Broadway’s president, speaking on the season results, described the record as evidence that “Broadway is more than just entertainment. Every production supports not only the artists and crews on stage and backstage, but also the restaurants, hotels, retail shops, transportation workers, and small businesses that rely on the energy Broadway brings to New York City.” The Broadway League noted that the industry continues to support nearly 100,000 jobs throughout the New York region.
📈 2025-26 Season in Numbers
Total Gross: $1,910,903,835 · ↑ 1% vs 2024-25 · Attendance: 14,577,322 · ↓ 0.6% vs last season · Productions: 74 total, 35 opened this season · Performances: 13,416 · Occupancy: 90.8% · Avg Ticket: $131.09
Year-Over-Year: Why the 1% Gain Is More Impressive Than It Looks
A 1 percent increase in total season gross might seem modest, but it deserves context that makes it considerably more impressive. The 2024-25 season was a 53-week season — Broadway’s occasional “leap year” that occurs approximately every seven years to realign the season calendar with the standard calendar year. Having 53 opportunities to gross ticket revenue rather than 52 represents an approximately 2 percent structural advantage for last season.
When adjusted for the extra week — comparing 52-week seasons properly — the 2025-26 season’s per-week average gross was actually higher than last season’s. The industry grew on a like-for-like basis even as the headline comparison suggests only marginal change.
The slight attendance decline of 0.6 percent reflects a national trend in which ticket prices are rising faster than seat occupancy is growing — a dynamic familiar from the live entertainment industry broadly. More people are paying more for Broadway tickets than at any point in history, even if slightly fewer people in total are going. The sustainability of that model depends on the continued production of shows with sufficient commercial appeal to sustain premium pricing — and the 2025-26 season, with Wicked‘s ongoing records, Every Brilliant Thing‘s house records, and Oh, Mary!‘s thirteen box office bests, demonstrated that such productions continue to arrive.
What Comes Next: The Tony Awards and the Start of a New Season
The end of the 2025-26 Broadway season does not mean the end of Broadway activity — far from it. The 79th Annual Tony Awards take place on 7 June 2026 at Radio City Music Hall, broadcast live on CBS, and will honour the season that just concluded. With The Lost Boys and Schmigadoon! leading the nominations with 12 each, and Ragtime close behind with 11, the ceremony promises to be one of the most contested in recent memory. Host: P!NK.
Productions currently running will continue through the summer — most notably Every Brilliant Thing with Mariska Hargitay, then Tracee Ellis Ross; Oh, Mary! with Maya Rudolph through 5 July; and the long-running stalwarts Hamilton, The Lion King, Wicked, and Aladdin. Several Tony-season productions will close in June and July before the 2026-27 season begins in earnest in September.

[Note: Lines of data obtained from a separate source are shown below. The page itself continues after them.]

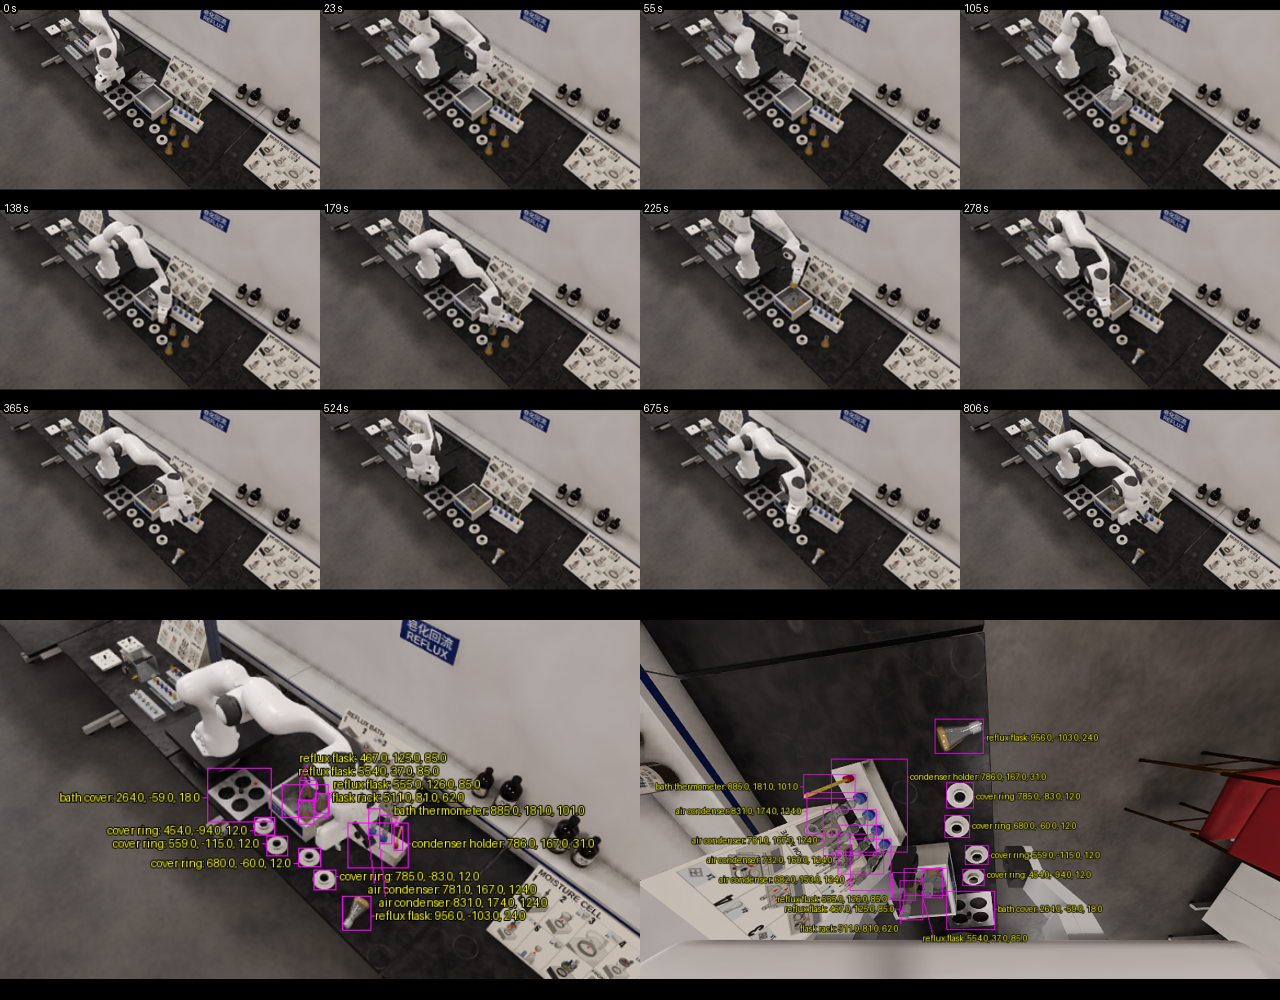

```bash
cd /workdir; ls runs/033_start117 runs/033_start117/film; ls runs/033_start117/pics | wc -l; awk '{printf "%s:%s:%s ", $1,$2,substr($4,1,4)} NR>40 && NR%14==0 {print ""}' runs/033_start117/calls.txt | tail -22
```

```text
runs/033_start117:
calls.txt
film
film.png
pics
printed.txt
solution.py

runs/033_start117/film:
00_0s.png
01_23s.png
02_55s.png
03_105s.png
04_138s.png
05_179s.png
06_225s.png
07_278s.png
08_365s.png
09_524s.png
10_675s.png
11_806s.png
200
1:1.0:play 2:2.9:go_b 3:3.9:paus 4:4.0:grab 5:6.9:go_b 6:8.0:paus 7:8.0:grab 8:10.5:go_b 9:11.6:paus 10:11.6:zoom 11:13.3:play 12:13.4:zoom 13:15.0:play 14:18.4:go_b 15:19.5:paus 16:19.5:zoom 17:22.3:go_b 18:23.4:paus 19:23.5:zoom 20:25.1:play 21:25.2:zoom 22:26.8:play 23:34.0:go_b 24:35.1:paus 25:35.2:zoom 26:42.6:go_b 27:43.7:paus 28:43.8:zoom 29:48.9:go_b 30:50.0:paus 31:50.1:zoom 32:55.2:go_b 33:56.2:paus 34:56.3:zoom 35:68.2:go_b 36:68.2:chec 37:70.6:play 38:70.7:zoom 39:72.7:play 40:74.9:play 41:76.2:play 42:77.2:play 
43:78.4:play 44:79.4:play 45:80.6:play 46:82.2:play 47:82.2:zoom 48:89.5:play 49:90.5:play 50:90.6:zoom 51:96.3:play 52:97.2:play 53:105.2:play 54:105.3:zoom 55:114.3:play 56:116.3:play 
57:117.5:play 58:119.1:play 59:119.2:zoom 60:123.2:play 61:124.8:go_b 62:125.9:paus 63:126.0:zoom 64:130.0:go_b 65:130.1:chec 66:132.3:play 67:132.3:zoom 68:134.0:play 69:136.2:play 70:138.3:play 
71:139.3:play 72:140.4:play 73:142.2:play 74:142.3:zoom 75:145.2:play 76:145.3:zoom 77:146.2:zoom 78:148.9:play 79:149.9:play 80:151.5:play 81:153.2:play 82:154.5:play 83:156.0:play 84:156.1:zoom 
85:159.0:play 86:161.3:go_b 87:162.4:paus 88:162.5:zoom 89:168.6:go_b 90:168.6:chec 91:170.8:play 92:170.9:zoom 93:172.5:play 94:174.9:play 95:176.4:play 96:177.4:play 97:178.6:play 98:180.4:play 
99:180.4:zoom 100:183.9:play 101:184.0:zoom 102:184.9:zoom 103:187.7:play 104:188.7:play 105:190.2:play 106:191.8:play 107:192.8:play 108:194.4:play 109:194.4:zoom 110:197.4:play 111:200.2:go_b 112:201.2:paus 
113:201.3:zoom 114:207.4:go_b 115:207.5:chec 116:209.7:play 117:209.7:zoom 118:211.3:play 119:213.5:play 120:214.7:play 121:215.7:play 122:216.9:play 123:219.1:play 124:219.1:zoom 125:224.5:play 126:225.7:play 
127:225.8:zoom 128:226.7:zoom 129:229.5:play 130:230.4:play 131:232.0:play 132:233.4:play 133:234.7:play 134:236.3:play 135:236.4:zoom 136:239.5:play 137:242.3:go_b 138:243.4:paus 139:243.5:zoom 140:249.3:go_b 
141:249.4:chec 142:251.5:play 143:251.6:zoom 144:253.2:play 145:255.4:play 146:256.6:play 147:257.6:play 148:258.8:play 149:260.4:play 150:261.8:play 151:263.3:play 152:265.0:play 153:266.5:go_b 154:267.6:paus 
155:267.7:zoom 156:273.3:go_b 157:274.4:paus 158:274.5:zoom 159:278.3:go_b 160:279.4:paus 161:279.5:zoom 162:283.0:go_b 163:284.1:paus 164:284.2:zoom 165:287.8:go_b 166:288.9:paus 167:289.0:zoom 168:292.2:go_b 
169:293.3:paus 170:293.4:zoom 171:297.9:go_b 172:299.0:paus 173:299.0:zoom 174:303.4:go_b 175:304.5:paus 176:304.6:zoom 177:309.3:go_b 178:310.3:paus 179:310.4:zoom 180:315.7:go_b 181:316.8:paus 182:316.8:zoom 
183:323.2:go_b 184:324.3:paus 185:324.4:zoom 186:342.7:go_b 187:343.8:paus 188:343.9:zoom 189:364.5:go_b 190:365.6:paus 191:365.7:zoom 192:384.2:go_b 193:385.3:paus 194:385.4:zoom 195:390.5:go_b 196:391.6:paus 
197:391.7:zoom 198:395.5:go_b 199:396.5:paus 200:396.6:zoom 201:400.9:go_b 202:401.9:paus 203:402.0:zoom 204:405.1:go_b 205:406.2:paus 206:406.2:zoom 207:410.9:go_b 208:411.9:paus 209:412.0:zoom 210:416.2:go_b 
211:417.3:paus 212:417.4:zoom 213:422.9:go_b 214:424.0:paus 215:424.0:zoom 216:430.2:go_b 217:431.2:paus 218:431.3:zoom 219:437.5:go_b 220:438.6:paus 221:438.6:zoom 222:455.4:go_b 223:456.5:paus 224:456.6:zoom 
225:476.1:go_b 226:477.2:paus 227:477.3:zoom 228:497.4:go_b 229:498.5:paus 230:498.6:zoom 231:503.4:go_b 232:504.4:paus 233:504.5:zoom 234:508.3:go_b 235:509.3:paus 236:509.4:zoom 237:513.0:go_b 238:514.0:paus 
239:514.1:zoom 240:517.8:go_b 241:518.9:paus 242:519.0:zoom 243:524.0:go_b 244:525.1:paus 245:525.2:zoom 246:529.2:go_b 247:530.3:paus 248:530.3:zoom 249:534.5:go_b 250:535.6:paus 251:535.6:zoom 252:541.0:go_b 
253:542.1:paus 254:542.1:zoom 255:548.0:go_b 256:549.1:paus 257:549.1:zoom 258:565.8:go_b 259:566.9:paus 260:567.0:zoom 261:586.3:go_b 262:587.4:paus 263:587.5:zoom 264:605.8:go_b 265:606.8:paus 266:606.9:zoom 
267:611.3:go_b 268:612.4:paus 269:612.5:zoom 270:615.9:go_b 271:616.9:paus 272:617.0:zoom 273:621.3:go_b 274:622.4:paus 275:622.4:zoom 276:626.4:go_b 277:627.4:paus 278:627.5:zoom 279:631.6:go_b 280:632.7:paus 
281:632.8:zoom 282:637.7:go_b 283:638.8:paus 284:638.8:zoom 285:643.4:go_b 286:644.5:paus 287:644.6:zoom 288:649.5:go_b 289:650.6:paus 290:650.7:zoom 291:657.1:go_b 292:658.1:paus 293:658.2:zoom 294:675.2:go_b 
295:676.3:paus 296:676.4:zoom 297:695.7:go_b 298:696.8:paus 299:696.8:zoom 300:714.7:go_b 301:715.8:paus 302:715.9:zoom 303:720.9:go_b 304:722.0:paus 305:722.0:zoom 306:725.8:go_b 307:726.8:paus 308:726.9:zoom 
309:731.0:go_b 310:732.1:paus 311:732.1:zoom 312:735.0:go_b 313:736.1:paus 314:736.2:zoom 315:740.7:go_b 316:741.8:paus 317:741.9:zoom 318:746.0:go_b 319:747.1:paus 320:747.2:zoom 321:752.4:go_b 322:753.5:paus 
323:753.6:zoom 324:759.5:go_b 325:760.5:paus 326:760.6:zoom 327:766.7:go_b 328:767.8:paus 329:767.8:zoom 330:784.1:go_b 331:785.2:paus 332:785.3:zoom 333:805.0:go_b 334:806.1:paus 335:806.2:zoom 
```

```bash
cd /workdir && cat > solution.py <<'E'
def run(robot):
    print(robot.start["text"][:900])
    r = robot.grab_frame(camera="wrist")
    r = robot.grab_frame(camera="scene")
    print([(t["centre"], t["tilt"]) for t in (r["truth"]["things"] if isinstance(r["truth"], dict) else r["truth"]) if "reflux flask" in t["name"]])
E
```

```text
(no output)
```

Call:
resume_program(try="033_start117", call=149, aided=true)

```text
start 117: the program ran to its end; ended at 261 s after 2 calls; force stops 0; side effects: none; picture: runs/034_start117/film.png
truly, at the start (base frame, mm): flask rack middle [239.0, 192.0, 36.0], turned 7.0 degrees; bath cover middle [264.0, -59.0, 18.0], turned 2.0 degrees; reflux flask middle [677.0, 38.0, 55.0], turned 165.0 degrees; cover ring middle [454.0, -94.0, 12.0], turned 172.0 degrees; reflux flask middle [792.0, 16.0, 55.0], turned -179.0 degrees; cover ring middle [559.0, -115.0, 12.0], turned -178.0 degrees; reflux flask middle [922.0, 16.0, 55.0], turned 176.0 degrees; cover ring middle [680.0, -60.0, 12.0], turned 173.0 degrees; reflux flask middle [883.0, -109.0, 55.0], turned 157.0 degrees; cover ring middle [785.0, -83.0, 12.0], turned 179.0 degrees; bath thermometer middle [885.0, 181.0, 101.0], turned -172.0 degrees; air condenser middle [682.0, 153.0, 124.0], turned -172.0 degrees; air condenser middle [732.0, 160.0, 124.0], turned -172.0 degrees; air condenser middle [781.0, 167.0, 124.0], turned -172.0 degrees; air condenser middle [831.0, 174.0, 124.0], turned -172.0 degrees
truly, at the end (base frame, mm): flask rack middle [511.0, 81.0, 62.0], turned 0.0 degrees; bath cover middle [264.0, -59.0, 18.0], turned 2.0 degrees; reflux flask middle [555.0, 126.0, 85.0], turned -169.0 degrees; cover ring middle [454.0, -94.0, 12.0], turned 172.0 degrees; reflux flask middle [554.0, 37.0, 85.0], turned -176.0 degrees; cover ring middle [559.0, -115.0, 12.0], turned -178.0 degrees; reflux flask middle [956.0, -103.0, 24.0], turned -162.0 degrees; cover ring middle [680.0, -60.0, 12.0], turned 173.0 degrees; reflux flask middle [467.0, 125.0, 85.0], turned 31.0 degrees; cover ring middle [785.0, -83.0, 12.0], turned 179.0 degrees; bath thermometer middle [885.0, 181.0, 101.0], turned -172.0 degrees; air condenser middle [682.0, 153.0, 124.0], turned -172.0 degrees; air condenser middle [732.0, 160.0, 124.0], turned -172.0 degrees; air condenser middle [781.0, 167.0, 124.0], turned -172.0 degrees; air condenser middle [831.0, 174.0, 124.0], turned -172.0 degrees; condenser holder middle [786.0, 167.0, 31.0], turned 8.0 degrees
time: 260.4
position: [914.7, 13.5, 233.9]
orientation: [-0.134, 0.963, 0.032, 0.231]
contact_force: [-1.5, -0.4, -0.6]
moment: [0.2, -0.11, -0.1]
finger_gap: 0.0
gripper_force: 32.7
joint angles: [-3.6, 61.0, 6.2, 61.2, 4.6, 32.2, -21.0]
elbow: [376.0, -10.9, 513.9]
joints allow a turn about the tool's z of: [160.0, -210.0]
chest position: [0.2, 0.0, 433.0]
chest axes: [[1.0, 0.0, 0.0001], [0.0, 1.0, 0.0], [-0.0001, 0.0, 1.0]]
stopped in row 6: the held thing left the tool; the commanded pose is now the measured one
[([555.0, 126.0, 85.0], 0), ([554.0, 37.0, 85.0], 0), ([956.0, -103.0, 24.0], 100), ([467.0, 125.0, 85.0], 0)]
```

The first official productions of the 2026-27 season begin arriving in September 2026, with School Girls; Or, The African Mean Girls Play at the Samuel J. Friedman Theatre and the long-anticipated Dreamgirls revival — directed and choreographed by Camille A. Brown — following in the fall. The season promises to be one of the most diverse and ambitious in recent memory.
For the week ending 24 May 2026, the numbers confirm a season that delivered on the promise of its exceptional slate: record grosses, a packed house for farewell performances, Memorial Day momentum, and — in Daniel Radcliffe’s final bow as the narrator of Every Brilliant Thing — a genuinely historic theatrical moment to close the curtain on one of Broadway’s finest years.